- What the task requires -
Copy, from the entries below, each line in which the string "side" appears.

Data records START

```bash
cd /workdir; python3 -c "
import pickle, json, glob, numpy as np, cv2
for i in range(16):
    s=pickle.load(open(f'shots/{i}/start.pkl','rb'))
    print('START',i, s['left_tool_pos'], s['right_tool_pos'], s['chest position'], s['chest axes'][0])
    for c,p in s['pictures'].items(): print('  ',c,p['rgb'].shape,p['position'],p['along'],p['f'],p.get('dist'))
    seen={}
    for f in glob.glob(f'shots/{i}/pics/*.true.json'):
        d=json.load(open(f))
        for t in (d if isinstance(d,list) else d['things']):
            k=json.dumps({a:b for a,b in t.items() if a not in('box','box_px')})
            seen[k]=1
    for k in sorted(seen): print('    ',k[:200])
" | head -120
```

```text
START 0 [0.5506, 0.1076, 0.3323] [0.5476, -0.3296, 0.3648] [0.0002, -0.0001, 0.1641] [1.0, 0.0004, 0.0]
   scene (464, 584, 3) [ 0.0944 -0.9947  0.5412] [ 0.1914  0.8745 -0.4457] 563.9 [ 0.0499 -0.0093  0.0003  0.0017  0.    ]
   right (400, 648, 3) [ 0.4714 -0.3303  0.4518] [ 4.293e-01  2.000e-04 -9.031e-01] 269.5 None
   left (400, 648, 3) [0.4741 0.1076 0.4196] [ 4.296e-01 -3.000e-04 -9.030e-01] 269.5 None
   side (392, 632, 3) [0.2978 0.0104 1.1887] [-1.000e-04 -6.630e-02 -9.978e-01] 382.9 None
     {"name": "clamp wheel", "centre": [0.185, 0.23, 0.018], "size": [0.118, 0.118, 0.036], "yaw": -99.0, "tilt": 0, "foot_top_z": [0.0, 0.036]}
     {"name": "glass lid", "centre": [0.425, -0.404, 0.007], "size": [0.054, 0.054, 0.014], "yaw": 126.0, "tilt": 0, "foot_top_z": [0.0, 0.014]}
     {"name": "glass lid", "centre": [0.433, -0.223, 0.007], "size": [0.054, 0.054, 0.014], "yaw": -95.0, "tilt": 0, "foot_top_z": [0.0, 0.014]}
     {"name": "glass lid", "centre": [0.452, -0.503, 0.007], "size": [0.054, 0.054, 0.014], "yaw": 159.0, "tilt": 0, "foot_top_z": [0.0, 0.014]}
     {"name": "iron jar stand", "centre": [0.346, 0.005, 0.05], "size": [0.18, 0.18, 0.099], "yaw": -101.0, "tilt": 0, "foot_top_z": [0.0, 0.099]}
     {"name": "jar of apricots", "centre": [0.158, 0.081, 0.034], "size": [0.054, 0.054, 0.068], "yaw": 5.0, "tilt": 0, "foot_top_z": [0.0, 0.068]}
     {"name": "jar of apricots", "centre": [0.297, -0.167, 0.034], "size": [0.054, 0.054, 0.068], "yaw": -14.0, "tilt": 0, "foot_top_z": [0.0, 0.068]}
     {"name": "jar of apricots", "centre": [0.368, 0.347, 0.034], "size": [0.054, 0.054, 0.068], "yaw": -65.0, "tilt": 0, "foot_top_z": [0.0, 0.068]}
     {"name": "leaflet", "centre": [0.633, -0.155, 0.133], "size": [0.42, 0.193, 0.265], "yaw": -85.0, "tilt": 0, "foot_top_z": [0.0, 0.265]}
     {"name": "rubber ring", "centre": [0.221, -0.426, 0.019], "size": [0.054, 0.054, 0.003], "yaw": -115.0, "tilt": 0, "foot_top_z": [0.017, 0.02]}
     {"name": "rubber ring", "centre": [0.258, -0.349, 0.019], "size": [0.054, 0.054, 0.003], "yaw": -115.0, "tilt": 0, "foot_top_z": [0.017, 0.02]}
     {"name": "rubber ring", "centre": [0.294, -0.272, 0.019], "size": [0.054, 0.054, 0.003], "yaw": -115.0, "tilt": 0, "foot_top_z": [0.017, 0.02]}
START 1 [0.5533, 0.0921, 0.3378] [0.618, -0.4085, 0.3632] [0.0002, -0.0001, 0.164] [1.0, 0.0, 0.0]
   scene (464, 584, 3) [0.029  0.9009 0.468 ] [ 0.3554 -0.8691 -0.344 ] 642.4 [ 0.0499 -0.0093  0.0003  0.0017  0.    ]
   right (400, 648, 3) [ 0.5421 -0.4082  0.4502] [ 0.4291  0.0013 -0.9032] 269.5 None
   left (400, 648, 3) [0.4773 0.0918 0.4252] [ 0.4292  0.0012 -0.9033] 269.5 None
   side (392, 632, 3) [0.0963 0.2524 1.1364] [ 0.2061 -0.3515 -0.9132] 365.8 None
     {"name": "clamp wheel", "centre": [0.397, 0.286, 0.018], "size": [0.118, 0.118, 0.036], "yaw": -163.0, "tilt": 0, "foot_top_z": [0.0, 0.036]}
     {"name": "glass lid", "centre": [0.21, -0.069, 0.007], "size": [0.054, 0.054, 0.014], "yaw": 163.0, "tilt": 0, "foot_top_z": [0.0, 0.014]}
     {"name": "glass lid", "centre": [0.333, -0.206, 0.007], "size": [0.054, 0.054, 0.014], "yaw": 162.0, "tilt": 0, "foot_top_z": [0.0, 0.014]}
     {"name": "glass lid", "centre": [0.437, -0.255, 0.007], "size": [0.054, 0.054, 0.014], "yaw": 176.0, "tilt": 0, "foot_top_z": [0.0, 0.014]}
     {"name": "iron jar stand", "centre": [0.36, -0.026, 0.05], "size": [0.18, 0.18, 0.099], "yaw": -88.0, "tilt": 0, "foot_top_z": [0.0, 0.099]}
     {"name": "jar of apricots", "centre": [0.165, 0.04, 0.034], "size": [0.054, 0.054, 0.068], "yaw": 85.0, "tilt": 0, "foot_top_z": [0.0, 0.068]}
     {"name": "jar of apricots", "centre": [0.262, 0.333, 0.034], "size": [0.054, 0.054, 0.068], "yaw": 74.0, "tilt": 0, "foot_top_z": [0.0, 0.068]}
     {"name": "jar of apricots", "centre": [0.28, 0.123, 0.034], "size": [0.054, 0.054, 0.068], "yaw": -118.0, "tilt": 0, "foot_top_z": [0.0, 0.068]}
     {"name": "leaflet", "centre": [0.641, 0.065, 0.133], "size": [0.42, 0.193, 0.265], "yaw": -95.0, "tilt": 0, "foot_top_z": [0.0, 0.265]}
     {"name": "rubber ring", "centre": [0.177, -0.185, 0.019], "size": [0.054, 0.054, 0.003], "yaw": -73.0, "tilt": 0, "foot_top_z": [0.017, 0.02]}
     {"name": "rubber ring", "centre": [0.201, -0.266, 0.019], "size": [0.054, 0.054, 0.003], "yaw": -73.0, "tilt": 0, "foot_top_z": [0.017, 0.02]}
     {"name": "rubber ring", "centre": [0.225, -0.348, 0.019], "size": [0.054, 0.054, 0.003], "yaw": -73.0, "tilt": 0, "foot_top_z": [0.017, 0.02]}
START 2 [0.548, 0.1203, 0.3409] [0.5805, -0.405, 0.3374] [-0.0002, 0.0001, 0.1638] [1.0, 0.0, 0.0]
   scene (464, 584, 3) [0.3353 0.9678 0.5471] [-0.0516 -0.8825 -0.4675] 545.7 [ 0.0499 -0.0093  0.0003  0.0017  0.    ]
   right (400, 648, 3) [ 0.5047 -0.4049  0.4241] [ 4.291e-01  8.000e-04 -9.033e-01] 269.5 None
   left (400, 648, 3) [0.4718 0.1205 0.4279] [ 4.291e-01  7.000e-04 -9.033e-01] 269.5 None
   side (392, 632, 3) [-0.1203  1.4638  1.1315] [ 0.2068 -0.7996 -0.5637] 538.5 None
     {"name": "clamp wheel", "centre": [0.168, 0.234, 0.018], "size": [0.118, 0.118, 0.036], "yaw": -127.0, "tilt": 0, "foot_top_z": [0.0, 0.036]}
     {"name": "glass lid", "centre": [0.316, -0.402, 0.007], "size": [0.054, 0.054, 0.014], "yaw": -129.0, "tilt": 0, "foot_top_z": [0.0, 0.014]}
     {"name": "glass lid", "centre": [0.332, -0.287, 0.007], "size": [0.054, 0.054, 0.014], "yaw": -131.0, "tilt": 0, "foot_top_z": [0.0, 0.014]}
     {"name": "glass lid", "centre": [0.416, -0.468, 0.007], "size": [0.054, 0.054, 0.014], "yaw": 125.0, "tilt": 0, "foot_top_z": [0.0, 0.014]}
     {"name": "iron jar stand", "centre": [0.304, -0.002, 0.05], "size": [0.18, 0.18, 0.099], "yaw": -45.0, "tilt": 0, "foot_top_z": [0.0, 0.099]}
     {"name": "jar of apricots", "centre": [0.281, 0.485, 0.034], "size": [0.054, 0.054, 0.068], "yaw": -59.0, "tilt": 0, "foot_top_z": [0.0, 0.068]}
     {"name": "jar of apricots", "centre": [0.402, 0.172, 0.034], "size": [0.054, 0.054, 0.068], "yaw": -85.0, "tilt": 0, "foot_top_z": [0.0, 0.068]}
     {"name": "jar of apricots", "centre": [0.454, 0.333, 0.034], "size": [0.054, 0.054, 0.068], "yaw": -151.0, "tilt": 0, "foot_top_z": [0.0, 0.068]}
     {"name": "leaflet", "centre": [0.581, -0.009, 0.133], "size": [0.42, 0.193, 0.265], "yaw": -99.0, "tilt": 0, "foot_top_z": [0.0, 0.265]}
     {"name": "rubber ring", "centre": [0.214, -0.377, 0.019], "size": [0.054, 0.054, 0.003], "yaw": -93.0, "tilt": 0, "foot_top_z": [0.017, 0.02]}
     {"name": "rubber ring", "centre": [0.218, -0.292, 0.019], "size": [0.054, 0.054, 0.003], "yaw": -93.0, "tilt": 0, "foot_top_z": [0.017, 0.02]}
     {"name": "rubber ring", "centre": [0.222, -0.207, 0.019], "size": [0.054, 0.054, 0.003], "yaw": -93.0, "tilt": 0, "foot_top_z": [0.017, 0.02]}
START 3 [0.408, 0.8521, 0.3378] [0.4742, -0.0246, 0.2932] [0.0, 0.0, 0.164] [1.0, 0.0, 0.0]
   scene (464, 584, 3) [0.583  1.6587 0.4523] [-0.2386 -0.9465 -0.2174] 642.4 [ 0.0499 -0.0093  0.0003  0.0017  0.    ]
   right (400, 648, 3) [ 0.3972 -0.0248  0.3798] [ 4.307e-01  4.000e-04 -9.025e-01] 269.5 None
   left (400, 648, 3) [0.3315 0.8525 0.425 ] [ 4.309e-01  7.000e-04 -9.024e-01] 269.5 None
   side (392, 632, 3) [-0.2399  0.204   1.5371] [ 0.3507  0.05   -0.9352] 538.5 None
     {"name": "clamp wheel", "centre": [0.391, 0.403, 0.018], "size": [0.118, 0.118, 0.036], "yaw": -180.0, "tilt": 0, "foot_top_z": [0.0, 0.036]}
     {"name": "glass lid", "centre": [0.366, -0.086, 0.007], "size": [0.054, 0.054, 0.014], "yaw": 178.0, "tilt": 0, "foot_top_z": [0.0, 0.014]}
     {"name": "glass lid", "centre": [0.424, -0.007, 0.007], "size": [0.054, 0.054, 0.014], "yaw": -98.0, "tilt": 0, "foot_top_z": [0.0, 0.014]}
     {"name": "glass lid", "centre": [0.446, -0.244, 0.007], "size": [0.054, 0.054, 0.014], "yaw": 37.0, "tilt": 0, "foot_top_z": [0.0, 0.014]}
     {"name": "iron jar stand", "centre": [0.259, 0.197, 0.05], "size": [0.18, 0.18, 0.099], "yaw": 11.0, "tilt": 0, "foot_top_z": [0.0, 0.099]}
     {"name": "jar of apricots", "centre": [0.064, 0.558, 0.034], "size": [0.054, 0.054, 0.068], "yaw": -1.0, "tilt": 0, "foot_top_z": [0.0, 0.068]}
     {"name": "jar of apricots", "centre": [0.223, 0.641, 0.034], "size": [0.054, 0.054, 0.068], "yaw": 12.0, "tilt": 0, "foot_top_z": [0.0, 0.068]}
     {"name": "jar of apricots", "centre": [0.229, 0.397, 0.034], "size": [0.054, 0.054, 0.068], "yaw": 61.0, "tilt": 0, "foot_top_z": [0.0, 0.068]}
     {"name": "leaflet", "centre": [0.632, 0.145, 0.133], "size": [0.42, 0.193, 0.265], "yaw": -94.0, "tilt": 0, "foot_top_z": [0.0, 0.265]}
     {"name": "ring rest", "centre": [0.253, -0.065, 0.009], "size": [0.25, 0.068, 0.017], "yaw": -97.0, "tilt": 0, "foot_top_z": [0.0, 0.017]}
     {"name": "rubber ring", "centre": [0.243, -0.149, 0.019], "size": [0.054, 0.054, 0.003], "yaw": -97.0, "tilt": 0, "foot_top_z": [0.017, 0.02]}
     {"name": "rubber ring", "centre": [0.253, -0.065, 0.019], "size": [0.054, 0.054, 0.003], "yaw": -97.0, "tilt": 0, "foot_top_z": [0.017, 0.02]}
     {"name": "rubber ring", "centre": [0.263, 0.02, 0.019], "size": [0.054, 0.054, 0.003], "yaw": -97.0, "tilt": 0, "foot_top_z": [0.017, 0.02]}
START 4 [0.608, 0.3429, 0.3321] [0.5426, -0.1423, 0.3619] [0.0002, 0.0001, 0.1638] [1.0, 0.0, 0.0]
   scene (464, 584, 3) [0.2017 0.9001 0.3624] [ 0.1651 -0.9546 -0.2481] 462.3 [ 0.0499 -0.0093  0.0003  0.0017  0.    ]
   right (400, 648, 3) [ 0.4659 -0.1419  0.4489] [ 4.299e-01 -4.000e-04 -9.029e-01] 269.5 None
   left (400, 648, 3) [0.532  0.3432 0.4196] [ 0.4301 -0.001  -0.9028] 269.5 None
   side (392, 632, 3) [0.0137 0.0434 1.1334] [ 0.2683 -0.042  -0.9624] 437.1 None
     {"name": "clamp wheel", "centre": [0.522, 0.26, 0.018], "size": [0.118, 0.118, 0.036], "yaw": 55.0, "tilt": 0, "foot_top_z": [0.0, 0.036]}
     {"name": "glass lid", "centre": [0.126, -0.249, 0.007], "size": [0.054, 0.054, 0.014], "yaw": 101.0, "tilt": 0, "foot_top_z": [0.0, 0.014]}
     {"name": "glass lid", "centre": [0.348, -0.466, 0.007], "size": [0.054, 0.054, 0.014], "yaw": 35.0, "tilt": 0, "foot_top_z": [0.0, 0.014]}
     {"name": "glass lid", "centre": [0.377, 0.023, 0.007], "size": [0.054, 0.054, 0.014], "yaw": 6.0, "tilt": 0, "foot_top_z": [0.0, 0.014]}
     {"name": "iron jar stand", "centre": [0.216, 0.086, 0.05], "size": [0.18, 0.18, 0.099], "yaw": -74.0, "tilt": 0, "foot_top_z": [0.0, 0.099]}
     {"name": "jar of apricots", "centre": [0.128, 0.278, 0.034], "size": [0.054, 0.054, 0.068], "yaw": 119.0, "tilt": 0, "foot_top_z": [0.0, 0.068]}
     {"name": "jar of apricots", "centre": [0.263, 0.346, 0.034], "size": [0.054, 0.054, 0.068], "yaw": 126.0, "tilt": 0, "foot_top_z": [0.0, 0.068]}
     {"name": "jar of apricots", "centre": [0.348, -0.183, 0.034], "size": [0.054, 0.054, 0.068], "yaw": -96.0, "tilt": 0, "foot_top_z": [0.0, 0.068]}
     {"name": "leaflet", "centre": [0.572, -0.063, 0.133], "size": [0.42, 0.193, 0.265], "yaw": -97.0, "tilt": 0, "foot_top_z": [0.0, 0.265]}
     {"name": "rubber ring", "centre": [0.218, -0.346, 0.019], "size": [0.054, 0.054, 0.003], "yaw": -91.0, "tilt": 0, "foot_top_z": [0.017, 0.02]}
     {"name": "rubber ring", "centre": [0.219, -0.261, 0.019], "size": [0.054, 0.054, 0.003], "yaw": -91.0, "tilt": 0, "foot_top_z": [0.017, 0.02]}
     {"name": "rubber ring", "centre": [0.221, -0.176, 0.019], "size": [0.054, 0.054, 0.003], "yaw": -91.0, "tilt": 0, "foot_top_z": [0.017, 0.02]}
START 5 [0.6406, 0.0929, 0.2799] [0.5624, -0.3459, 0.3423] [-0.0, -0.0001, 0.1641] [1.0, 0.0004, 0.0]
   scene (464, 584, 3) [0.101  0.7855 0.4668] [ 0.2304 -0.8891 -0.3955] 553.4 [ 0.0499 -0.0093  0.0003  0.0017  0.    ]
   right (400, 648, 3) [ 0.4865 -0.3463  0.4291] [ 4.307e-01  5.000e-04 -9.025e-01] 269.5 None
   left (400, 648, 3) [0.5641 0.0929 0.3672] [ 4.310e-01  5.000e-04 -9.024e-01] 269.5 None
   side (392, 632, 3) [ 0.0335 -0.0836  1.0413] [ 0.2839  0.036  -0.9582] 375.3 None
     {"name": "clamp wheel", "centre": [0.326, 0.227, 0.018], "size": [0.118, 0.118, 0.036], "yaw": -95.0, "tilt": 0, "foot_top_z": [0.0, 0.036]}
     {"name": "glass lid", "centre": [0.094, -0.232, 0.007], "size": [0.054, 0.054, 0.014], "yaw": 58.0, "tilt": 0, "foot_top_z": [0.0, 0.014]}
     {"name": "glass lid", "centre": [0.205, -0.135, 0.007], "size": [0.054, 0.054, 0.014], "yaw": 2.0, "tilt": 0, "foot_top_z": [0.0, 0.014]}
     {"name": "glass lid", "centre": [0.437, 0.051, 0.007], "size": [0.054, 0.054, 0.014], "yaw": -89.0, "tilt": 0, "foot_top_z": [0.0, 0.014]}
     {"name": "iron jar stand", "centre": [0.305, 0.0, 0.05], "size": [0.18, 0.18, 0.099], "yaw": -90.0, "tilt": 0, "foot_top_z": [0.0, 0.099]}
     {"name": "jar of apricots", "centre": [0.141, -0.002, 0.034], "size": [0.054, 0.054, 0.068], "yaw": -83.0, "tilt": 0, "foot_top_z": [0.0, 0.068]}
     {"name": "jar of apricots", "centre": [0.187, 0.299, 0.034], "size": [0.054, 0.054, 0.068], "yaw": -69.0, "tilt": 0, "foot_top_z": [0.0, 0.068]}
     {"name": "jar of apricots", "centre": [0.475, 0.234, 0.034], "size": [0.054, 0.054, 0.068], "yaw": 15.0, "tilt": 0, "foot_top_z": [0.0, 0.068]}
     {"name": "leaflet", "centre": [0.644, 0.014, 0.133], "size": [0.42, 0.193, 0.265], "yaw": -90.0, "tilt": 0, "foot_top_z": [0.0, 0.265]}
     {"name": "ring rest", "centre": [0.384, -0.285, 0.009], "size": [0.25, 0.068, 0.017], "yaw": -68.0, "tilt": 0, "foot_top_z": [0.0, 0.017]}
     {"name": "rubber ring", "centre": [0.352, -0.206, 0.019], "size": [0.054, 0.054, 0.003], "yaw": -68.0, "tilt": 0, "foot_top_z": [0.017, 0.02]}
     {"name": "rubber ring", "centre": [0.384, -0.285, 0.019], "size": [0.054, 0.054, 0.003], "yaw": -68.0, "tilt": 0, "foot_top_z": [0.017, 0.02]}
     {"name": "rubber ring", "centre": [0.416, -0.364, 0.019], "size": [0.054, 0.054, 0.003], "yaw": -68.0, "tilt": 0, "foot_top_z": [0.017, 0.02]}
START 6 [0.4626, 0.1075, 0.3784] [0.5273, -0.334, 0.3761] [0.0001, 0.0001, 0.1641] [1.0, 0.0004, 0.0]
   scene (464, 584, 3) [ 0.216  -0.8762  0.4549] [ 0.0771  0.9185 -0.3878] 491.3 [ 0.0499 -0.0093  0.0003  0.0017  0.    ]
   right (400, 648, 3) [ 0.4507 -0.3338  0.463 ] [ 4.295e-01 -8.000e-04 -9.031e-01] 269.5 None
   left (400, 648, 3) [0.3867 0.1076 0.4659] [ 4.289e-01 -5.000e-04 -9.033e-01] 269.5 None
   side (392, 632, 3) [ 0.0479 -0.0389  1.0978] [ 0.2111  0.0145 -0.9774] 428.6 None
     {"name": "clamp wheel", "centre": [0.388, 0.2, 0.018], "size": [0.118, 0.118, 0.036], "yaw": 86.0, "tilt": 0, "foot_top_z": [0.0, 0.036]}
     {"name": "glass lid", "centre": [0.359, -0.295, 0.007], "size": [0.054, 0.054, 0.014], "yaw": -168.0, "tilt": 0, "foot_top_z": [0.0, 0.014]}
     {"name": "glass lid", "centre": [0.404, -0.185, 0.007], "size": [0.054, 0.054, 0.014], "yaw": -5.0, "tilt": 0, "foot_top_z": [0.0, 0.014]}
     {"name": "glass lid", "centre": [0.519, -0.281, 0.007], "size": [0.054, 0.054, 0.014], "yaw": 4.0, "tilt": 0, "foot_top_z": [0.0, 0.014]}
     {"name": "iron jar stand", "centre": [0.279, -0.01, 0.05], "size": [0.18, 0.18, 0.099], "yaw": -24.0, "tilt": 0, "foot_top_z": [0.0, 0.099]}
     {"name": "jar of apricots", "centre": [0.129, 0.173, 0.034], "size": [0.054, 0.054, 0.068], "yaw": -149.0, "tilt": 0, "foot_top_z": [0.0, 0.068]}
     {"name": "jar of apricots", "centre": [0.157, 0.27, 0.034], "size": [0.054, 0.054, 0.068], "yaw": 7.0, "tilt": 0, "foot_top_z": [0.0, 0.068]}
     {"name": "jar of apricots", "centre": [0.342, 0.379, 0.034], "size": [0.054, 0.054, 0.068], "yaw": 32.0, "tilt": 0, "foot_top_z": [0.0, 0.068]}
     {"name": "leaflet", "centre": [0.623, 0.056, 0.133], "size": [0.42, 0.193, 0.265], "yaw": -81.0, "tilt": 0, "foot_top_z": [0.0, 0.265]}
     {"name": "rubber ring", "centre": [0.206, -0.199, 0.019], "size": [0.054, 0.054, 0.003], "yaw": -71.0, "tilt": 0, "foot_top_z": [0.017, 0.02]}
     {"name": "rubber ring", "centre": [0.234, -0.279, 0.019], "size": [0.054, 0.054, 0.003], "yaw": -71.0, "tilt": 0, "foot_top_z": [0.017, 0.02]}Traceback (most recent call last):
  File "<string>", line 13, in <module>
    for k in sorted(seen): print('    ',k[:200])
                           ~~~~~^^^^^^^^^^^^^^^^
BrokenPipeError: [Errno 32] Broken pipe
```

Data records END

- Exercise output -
   side (392, 632, 3) [0.2978 0.0104 1.1887] [-1.000e-04 -6.630e-02 -9.978e-01] 382.9 None
   side (392, 632, 3) [0.0963 0.2524 1.1364] [ 0.2061 -0.3515 -0.9132] 365.8 None
   side (392, 632, 3) [-0.1203  1.4638  1.1315] [ 0.2068 -0.7996 -0.5637] 538.5 None
   side (392, 632, 3) [-0.2399  0.204   1.5371] [ 0.3507  0.05   -0.9352] 538.5 None
   side (392, 632, 3) [0.0137 0.0434 1.1334] [ 0.2683 -0.042  -0.9624] 437.1 None
   side (392, 632, 3) [ 0.0335 -0.0836  1.0413] [ 0.2839  0.036  -0.9582] 375.3 None
   side (392, 632, 3) [ 0.0479 -0.0389  1.0978] [ 0.2111  0.0145 -0.9774] 428.6 None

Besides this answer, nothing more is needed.